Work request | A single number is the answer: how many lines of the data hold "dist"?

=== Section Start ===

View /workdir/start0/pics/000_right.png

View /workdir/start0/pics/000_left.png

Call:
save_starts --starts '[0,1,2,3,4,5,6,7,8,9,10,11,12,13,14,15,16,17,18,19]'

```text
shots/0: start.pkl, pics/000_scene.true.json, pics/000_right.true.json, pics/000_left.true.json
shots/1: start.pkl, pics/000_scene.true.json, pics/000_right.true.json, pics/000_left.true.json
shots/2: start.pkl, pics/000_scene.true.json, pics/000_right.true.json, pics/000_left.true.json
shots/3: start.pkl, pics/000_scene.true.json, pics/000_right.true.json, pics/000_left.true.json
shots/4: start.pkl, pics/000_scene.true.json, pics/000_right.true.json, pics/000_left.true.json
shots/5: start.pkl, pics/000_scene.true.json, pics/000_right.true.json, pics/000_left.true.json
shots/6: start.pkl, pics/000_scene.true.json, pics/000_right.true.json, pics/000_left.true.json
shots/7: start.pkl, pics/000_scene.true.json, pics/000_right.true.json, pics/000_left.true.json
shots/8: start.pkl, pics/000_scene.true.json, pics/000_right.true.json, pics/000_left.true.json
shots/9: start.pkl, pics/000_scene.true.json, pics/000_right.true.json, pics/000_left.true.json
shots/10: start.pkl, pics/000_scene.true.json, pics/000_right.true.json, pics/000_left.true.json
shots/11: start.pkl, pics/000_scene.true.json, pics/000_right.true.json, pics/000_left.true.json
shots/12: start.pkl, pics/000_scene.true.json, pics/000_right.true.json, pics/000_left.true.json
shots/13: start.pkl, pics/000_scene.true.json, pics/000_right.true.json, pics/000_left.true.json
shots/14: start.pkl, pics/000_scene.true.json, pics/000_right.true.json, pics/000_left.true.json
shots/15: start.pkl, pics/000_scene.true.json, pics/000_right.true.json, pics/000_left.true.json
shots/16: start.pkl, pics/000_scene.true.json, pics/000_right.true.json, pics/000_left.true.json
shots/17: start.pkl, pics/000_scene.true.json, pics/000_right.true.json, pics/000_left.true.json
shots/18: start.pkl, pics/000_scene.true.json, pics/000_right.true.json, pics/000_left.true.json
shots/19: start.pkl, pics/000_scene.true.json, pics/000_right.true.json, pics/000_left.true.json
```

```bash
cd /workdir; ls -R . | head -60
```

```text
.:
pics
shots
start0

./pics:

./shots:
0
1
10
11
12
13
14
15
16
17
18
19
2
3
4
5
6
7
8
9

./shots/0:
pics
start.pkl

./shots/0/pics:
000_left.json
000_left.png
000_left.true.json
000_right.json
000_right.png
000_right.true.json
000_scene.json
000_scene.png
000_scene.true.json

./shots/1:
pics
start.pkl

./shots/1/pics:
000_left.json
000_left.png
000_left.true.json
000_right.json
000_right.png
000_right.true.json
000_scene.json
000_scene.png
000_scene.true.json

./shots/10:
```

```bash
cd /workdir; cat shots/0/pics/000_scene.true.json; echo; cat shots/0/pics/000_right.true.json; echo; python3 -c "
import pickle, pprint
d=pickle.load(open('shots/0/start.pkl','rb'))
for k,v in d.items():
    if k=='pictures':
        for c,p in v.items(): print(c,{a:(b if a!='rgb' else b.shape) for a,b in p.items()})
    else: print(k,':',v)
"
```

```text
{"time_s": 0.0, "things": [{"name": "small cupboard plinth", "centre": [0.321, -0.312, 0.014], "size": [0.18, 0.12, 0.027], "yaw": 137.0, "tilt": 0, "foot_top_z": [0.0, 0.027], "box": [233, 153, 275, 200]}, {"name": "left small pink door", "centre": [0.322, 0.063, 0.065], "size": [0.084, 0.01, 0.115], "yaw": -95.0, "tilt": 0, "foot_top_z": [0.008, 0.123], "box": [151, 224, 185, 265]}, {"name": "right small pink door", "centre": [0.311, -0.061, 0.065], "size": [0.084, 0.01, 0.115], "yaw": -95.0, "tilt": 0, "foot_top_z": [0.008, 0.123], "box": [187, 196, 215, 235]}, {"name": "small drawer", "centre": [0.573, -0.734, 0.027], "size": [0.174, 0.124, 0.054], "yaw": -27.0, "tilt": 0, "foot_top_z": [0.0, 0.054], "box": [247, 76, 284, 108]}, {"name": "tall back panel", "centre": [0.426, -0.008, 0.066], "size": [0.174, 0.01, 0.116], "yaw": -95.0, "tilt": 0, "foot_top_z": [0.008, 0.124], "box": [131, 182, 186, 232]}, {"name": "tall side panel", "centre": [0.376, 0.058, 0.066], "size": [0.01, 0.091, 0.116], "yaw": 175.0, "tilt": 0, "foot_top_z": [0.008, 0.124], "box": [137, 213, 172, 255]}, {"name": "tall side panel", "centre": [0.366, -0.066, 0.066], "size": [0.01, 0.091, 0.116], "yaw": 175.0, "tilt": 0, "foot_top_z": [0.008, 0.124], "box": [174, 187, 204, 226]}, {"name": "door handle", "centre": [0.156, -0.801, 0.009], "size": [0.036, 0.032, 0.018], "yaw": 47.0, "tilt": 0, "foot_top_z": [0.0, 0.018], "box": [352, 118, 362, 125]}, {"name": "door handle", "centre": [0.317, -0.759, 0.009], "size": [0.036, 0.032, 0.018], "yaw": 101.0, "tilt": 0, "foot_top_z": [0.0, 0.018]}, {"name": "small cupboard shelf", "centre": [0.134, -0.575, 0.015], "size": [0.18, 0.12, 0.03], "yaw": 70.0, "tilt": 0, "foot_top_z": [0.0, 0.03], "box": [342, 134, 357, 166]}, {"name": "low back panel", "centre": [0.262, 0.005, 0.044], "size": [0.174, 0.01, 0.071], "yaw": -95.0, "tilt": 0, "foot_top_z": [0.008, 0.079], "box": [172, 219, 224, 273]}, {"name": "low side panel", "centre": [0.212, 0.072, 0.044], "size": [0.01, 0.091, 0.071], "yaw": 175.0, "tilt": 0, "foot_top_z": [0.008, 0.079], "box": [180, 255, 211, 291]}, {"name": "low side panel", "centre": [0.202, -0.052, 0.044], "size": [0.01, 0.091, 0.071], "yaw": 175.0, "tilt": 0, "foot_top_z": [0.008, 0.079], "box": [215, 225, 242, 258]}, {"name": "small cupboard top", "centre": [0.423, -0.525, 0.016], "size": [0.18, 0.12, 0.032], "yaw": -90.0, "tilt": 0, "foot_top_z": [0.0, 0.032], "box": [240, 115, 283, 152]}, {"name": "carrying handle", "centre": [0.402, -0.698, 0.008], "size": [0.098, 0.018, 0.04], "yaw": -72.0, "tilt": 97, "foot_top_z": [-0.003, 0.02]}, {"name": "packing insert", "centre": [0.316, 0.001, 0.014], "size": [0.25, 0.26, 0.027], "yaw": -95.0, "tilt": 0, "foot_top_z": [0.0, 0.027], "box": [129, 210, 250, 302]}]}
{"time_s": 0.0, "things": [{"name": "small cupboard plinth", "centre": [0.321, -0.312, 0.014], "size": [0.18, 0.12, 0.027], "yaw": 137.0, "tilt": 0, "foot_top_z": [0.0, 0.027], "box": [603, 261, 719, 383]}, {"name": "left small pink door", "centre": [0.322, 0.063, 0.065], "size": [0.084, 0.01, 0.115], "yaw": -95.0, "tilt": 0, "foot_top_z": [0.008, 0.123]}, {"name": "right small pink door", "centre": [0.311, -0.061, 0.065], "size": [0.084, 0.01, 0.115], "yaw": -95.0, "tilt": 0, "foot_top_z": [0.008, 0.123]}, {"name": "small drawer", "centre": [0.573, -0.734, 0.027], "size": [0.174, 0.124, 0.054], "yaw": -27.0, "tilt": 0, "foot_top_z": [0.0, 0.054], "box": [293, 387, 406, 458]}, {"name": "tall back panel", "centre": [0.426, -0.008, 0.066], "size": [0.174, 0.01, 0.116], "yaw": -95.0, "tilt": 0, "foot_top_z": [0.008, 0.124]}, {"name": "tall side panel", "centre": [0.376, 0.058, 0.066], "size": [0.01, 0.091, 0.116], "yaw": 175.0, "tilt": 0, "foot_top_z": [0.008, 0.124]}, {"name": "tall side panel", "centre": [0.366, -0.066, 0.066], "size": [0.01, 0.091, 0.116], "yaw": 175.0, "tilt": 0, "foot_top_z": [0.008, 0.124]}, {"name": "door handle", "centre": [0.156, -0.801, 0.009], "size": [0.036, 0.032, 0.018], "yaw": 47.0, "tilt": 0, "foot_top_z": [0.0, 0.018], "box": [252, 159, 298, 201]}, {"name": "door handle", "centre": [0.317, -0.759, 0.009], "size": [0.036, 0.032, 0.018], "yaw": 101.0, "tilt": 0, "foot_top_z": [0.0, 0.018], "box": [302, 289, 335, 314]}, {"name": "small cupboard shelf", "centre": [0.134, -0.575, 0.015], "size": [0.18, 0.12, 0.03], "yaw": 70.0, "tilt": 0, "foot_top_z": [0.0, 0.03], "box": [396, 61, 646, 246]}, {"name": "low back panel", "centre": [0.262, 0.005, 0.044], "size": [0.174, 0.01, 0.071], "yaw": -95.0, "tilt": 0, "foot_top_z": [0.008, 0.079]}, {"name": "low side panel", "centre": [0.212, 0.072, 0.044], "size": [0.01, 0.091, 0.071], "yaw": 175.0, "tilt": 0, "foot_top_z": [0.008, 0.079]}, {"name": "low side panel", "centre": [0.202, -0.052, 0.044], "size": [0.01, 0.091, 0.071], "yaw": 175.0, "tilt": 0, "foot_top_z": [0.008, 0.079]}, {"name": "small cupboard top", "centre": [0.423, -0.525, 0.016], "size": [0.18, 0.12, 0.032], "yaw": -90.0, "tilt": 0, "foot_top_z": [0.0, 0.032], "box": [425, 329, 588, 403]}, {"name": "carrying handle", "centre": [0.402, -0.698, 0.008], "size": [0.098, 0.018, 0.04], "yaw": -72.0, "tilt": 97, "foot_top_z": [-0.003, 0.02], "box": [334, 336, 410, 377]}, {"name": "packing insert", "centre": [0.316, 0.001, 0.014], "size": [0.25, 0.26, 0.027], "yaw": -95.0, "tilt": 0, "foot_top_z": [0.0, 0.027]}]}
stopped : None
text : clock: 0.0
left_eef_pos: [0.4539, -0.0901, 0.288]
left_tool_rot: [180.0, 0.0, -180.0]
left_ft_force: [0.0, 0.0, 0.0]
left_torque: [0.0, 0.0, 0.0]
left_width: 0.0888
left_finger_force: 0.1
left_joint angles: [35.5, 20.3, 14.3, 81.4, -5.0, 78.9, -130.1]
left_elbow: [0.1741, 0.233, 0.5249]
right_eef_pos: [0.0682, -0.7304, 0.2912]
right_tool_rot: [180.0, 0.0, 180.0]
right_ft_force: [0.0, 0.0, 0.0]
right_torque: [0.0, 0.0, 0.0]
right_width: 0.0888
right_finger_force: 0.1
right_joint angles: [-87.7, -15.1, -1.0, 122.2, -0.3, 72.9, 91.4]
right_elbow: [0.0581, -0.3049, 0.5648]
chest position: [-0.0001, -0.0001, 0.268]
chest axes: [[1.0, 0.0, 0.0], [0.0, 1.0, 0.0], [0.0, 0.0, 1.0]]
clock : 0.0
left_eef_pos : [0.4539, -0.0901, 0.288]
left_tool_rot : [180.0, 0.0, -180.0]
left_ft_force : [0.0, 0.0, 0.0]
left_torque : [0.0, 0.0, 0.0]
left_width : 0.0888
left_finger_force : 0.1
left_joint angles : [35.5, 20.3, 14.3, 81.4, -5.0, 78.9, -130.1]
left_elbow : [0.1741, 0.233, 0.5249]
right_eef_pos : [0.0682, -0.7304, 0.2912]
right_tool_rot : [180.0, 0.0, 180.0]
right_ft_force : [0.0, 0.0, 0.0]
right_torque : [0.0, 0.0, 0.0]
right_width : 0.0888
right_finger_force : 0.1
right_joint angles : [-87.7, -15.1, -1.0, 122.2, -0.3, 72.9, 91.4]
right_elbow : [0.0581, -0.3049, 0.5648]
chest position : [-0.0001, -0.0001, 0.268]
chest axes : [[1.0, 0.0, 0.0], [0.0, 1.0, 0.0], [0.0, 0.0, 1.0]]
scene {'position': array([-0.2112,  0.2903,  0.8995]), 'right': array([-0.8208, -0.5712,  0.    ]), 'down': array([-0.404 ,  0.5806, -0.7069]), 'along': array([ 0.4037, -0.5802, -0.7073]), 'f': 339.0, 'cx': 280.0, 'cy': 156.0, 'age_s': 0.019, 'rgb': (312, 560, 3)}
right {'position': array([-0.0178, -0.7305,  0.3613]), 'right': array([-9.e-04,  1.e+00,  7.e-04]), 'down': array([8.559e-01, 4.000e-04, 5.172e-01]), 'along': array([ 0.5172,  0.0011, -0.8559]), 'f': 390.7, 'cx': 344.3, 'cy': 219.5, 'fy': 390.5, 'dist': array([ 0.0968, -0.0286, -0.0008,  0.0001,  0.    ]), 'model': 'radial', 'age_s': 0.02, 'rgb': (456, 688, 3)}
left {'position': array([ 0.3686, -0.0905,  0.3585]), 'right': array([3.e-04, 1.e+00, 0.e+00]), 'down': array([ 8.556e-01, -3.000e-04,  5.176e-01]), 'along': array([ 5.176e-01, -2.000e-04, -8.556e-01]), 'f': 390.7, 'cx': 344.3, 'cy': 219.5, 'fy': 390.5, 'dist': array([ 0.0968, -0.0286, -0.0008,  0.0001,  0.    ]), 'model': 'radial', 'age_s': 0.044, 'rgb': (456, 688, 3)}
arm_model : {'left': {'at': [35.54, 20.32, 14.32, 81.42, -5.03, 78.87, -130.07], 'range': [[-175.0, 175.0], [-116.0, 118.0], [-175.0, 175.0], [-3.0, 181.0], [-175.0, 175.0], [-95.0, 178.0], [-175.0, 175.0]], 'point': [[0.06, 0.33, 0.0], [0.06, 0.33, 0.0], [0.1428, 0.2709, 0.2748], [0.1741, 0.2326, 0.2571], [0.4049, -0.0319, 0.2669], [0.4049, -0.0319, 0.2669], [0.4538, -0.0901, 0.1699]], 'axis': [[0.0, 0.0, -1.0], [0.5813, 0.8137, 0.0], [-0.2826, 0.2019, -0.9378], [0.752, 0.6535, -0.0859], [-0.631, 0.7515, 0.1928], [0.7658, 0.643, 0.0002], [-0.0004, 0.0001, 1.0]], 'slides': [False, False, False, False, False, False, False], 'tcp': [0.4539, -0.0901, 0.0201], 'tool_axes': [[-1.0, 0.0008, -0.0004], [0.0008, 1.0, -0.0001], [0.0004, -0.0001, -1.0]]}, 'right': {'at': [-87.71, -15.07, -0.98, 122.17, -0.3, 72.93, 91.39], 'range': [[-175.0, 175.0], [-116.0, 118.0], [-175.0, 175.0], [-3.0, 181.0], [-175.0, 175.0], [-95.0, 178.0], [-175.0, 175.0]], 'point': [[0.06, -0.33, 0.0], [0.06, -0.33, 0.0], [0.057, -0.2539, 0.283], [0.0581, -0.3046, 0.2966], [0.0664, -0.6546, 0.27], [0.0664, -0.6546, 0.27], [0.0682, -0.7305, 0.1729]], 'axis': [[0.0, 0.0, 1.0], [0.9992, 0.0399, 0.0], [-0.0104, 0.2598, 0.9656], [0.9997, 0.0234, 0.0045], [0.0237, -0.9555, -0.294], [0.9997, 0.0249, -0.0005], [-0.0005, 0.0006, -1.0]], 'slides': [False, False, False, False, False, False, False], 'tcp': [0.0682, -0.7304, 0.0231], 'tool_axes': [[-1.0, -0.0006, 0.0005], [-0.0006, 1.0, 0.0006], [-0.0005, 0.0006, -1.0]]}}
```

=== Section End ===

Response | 2